Nan Goldin is not only known for her art, but also for her social commitment. In 2017, she founded the P.A.I.N. (Prescription Addiction Intervention Now) initiative, which draws attention to the Sackler family’s role in the opioid crisis. Goldin’s activism has contributed to many museums removing the Sackler name from their spaces. This fight against social injustice is also reflected in her works, which often highlight the perspectives of people who are on the margins of society.

The connection between Nan Goldin and Berlin goes back a long way. As early as 1986, her work The Ballad of Sexual Dependency was shown at the Arsenal cinema, and in 1991 she moved to the city on a DAAD scholarship.
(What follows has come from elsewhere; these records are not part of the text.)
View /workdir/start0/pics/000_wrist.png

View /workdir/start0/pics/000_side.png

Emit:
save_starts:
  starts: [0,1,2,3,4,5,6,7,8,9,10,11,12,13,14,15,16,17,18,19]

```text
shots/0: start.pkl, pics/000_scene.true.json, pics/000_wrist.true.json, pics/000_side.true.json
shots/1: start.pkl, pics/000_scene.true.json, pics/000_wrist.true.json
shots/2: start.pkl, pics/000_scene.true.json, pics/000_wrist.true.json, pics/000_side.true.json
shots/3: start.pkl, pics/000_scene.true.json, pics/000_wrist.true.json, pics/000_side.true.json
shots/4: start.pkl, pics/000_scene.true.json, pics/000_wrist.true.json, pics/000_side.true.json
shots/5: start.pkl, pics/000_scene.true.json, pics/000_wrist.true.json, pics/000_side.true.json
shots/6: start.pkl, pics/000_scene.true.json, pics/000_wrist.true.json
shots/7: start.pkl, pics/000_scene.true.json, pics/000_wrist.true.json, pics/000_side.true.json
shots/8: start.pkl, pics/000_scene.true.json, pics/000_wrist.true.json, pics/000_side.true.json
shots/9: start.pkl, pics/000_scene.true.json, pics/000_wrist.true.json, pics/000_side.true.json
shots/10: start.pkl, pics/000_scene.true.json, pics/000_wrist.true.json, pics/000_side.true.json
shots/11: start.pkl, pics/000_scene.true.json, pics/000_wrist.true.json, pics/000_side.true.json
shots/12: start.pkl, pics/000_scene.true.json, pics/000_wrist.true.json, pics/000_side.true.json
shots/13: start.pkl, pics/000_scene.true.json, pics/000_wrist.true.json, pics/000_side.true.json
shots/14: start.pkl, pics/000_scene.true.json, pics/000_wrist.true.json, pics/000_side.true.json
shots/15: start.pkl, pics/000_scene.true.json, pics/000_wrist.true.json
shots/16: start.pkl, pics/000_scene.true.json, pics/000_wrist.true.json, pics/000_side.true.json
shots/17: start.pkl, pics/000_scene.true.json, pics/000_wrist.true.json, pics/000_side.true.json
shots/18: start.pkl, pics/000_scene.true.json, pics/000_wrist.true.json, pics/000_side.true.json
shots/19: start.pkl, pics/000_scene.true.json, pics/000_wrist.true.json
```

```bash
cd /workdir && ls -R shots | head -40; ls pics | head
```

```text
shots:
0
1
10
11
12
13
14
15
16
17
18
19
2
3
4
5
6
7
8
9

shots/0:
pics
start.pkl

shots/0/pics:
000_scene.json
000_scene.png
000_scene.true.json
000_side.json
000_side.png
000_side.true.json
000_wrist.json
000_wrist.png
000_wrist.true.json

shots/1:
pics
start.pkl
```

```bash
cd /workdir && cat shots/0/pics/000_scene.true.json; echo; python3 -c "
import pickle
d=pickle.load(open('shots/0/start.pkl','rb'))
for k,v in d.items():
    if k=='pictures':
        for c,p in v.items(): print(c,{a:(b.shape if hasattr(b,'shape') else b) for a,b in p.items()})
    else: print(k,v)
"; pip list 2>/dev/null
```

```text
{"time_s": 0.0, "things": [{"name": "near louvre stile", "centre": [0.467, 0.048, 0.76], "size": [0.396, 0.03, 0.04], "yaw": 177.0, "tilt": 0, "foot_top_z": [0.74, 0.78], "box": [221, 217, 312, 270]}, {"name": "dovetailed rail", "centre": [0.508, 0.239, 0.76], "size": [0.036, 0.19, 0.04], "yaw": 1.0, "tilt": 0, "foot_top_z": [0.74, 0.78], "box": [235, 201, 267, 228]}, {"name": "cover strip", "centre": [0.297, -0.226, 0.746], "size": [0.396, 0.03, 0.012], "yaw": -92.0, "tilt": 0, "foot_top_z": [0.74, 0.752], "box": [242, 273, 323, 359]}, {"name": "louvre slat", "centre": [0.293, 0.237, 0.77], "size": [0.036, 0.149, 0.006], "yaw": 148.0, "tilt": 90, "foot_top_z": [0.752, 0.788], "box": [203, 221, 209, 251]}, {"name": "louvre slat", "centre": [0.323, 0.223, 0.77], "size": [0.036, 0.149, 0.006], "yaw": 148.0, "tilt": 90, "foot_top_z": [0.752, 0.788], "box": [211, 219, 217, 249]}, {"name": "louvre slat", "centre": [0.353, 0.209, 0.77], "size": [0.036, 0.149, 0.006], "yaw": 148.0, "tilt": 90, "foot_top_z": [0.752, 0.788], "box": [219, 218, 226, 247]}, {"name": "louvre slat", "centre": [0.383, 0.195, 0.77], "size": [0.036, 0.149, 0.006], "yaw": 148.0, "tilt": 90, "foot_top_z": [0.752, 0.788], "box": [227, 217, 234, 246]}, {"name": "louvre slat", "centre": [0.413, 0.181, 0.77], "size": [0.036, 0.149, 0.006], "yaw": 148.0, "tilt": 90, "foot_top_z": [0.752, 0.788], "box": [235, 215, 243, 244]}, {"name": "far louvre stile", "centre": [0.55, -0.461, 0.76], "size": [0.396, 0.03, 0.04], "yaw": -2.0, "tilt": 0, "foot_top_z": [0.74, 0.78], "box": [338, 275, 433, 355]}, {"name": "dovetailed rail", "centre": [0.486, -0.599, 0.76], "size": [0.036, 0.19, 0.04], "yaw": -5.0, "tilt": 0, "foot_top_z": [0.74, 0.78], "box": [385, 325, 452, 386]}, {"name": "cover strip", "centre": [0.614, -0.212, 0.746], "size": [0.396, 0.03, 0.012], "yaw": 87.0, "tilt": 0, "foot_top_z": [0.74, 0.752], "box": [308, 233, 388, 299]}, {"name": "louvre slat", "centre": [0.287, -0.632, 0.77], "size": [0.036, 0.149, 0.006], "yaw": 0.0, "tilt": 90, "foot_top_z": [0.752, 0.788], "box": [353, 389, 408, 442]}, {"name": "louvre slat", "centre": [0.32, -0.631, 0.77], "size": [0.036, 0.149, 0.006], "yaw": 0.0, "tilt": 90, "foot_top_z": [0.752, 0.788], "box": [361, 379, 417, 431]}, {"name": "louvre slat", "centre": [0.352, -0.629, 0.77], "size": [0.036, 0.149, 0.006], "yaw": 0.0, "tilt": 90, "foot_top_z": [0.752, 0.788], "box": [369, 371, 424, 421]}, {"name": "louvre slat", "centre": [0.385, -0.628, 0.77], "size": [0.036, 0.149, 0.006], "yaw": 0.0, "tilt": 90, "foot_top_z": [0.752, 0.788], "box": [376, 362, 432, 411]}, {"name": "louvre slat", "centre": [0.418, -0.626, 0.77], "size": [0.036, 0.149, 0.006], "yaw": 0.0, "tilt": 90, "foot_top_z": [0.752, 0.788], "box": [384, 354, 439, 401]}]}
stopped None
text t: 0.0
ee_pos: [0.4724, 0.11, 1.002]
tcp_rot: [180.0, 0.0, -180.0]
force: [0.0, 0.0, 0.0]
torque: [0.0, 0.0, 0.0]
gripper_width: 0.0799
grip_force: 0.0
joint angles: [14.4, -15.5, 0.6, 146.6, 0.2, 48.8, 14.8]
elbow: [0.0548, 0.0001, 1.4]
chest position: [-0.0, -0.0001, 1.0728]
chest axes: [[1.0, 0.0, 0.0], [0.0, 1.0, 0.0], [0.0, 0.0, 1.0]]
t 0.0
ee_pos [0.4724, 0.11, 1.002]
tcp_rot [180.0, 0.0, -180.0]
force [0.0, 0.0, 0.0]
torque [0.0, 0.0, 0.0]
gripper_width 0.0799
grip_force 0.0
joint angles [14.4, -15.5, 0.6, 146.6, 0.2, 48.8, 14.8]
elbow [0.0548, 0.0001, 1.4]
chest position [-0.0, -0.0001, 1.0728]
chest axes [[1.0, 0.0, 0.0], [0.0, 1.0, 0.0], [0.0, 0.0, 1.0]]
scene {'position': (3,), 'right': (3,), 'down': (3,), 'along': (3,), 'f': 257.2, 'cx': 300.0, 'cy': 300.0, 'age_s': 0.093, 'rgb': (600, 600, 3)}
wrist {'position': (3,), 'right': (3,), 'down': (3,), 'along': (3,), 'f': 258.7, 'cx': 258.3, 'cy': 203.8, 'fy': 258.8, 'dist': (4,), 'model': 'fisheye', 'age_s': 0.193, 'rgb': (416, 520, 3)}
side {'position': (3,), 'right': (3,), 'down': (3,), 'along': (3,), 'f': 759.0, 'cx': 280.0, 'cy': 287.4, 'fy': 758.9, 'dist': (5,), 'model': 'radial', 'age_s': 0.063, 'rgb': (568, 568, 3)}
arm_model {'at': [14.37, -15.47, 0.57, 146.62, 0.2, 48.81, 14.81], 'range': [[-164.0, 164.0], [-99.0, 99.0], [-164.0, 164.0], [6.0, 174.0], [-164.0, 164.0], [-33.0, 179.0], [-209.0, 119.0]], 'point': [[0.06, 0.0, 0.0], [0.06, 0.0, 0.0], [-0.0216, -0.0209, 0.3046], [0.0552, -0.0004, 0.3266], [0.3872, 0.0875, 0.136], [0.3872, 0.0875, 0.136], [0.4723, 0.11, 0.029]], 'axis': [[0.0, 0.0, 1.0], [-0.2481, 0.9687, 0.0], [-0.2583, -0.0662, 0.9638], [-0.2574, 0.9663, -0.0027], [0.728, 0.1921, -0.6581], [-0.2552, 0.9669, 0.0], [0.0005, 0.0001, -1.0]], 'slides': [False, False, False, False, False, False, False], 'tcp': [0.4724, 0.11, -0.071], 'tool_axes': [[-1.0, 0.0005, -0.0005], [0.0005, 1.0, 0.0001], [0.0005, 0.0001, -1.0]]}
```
In interviews, she repeatedly emphasized how much she felt at home in Berlin: “The best years of my life were here in Berlin,” she said in 2010. This emotional connection makes the Berlin exhibition a special highlight of her retrospective. With its emotional depth, political commitment and unique aesthetic, Nan Goldin’s retrospective at the Neue Nationalgalerie impressively demonstrates why she is one of the most important artists of our time. The exhibition is not only a retrospective of an impressive body of work, but also a wake-up call about how closely art and social reality are linked.

In addition to the exhibition at the Nationalgalerie, a planned symposium is causing controversy. Since October 7, 2023, the Berlin art scene has been characterized by deep tensions, which have been intensified by many heated and emotional discussions. In this cultural climate, the exhibition threatens to trigger further conflicts after the accompanying symposium, characterized by cancellations and cancellations, is unlikely to take place. The implementation of the symposium has been debated for months. The debate shows how political conflicts are increasingly becoming part of the cultural discourse and dividing the art world.

A catalog will be published as part of the exhibition: a limited edition in nine volumes documenting all of Nan Goldin’s slide shows and multimedia projects. This collection is supplemented by texts by various authors who present their perspectives on the artist’s impressive work. Both the exhibition catalog and the book series are produced in cooperation between Moderna Museet and Steidl Verlag.